The researchers collected and summarized research studies that compared different ways of operating for gallbladder cancer – open surgery, laparoscopic surgery and robotic surgery. They reviewed how gallbladder cancer is found (including “incidental” cancers discovered after a routine gallbladder removal), what the standard curative operation includes, what outcomes have been reported (complications, blood loss, hospital stay, lymph node yield and survival), and how recurrence happens over time.
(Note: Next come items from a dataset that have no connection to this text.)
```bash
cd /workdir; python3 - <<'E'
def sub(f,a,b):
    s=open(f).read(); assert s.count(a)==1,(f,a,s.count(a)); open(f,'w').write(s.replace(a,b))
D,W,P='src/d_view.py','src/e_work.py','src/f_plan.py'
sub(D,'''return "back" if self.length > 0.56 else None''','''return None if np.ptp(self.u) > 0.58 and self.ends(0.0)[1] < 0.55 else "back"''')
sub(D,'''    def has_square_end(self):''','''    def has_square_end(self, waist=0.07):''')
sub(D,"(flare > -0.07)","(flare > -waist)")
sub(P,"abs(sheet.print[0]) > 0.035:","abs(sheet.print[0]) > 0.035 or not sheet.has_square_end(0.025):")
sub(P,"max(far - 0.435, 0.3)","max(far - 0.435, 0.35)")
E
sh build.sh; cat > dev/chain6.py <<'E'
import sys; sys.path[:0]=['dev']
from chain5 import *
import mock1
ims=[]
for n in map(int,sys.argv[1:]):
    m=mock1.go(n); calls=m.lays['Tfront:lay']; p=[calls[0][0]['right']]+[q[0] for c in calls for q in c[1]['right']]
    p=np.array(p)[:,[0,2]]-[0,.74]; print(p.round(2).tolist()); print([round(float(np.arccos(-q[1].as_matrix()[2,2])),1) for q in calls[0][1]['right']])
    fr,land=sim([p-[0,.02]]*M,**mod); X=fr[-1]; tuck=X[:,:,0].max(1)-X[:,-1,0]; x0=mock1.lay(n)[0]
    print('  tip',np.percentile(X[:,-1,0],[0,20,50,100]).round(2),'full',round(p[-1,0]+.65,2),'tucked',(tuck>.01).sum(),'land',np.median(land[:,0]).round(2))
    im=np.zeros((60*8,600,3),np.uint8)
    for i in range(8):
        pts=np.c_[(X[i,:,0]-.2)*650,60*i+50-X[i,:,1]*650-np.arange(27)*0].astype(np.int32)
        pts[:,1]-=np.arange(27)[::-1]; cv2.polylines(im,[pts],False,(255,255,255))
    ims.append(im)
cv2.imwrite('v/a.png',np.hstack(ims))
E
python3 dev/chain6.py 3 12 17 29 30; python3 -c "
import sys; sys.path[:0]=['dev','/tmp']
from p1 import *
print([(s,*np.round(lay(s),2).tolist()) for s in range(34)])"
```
They also described a step‑by‑step setup for robotic radical gallbladder cancer surgery (positioning, trocar placement, lymph node dissection and liver resection).

According to the researchers, this review supports that robotic surgery can be a reasonable option for surgeons and cancer teams treating carefully selected gallbladder cancer patients—especially when the operation is done in experienced hepato-pancreato-biliary centers. “It also highlights what “good cancer surgery” must include: a proper liver margin, a thorough lymph node dissection (at least 6 nodes), and careful planning for incidental cases and for follow‑up imaging because recurrence is common,” adds Vega, who also is a hepato-bilio-pancreatic surgeon at Boston Medical Center. He is currently leading an international collaborative study aimed at generating more robust evidence to guide when and how robotic surgery should be used in gallbladder cancer.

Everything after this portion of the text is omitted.